I found this interesting. I picked dup NixOS a few months back using configuration.nix and home.nix and completely avoided flakes all together because it was an experimental feature that will have breaking changes going forward.
I feel like this book jumps into flakes too soon. it should have more around the configuration.nix file, its purpose and uses, and then show systematically why one may need a home.nix file and then maybe show why something like configuration.nix/home.nix might not serve some users (and then introduction flakes for those individuals.)
i went this same route and was actually looking at flakes wondering "Why is everyone using something that's not stable"

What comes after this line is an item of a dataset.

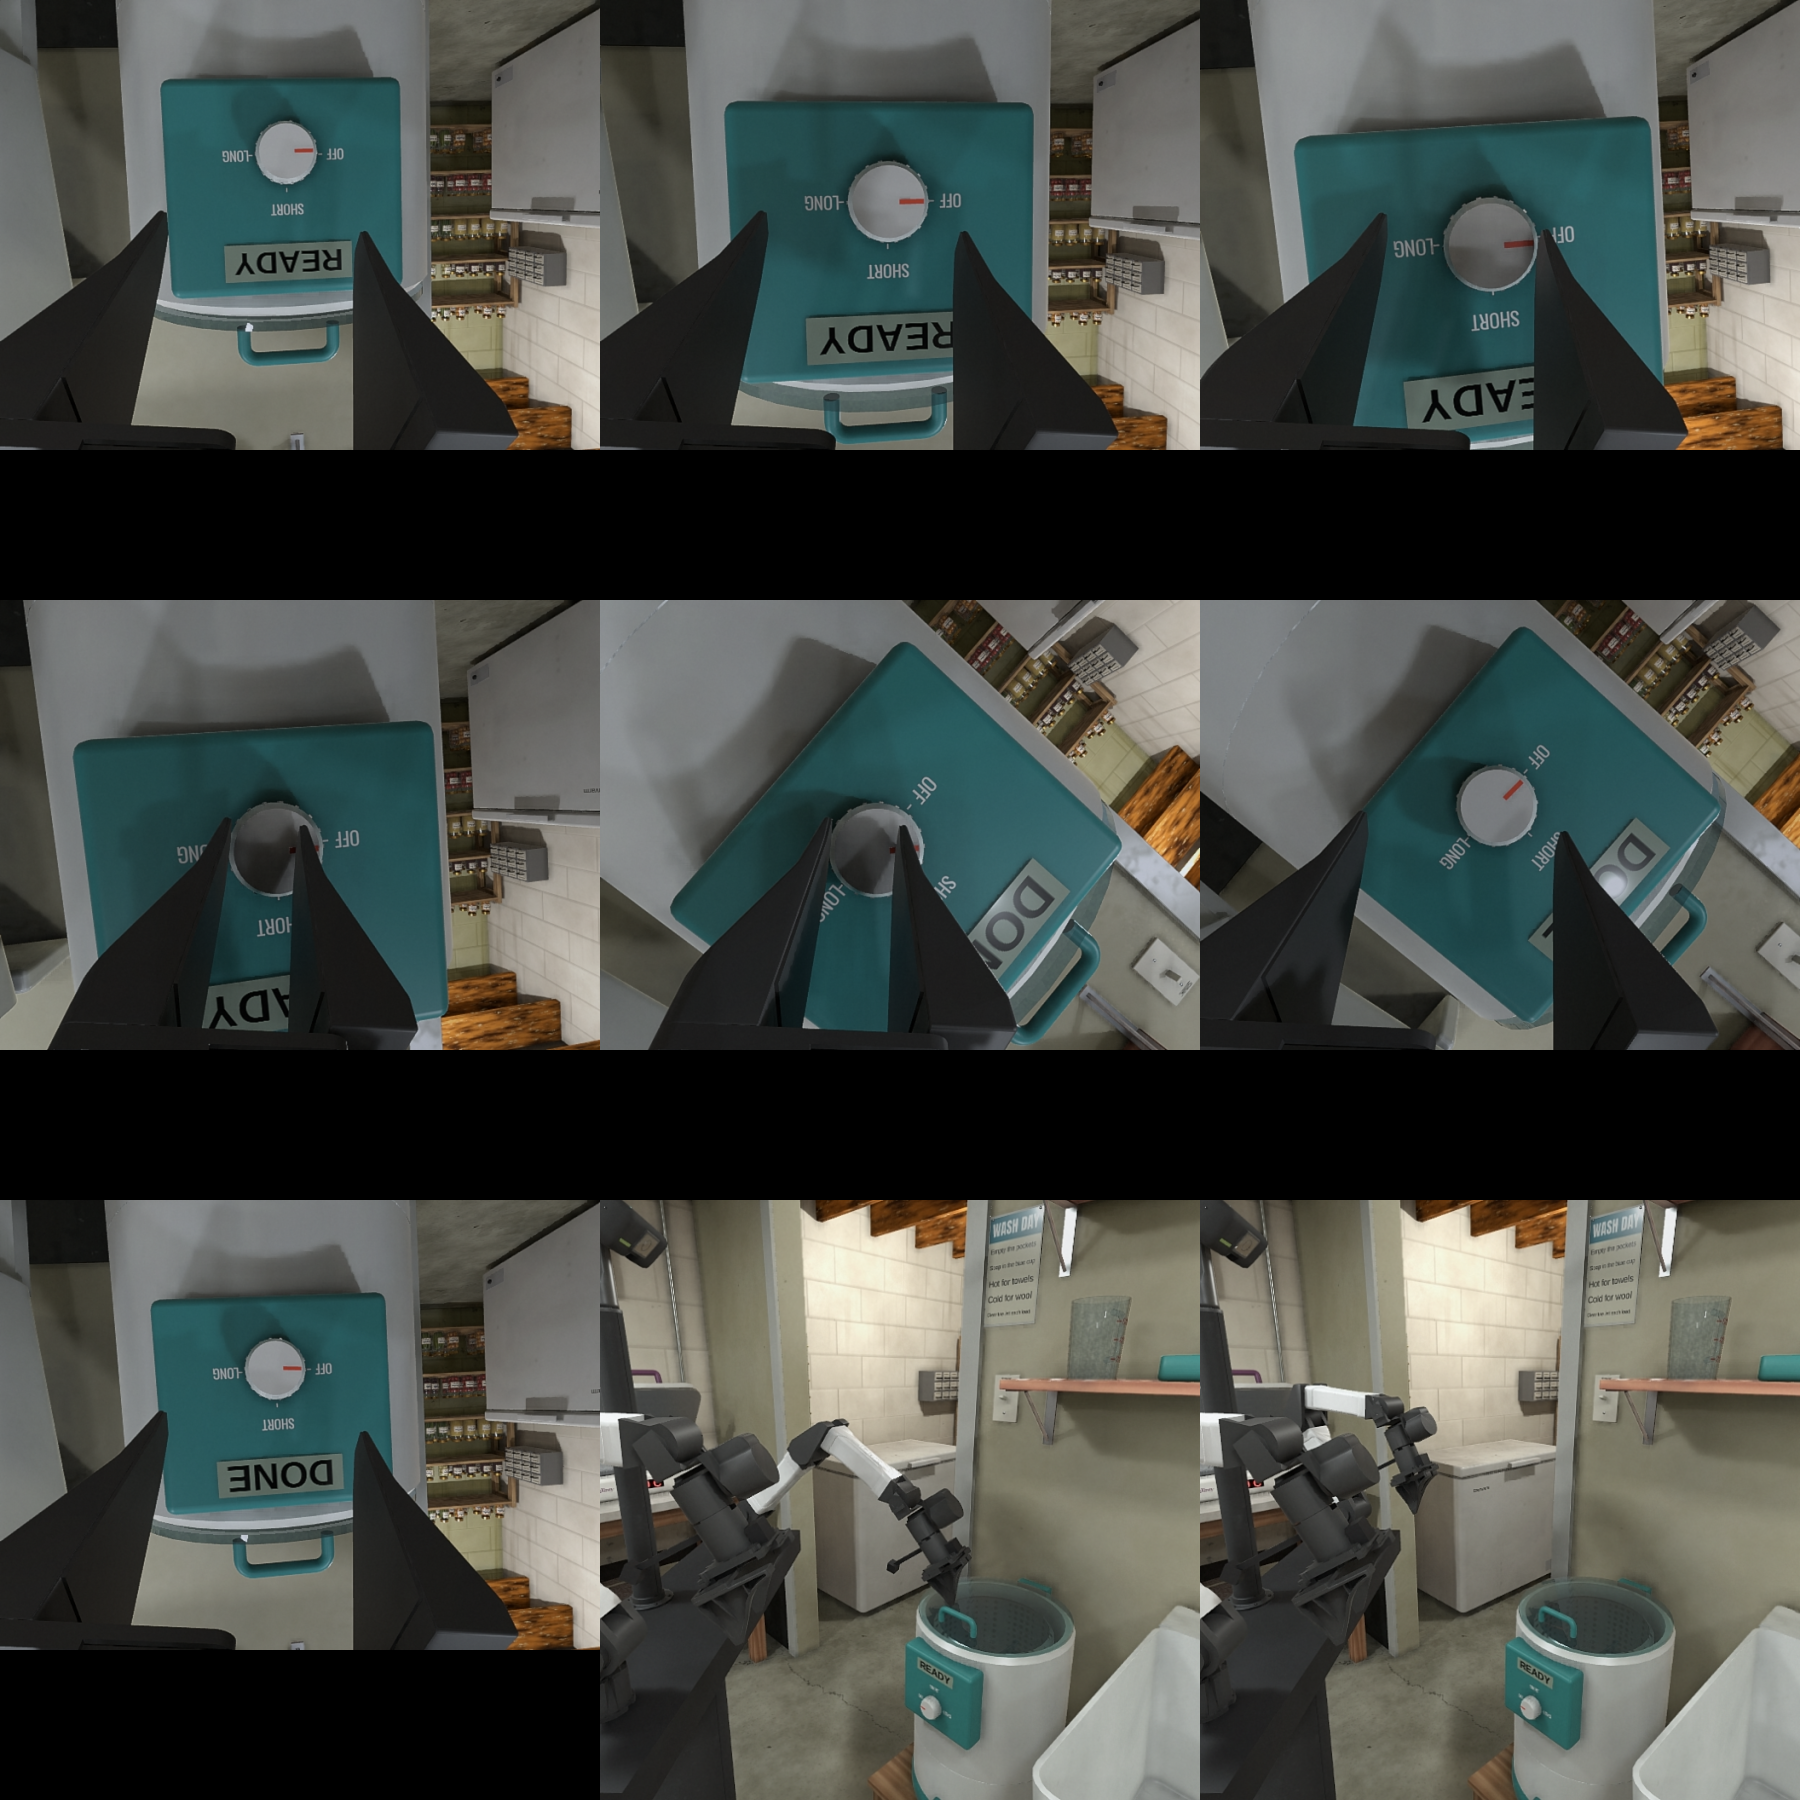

it took a ton of time before I finally switched to flakes. They really need better messaging about this because the environments are incredibly complicated.. the possible choices are cumbersome.
The problems are a matrix of
- root daemon or non-root daemon
- nixos or non-nixos
- home-manager or non-home-manager
- what OS are you on?
- flakes or non-flakes
- stable or unstable
i'm happy with nix and love it but i definitely stumbled on al lof the mentioned
I feel like this book jumps into flakes too soon. it should have more around the configuration.nix file, its purpose and uses, and then show systematically why one may need a home.nix file and then maybe show why something like configuration.nix/home.nix might not serve some users (and then introduction flakes for those individuals.)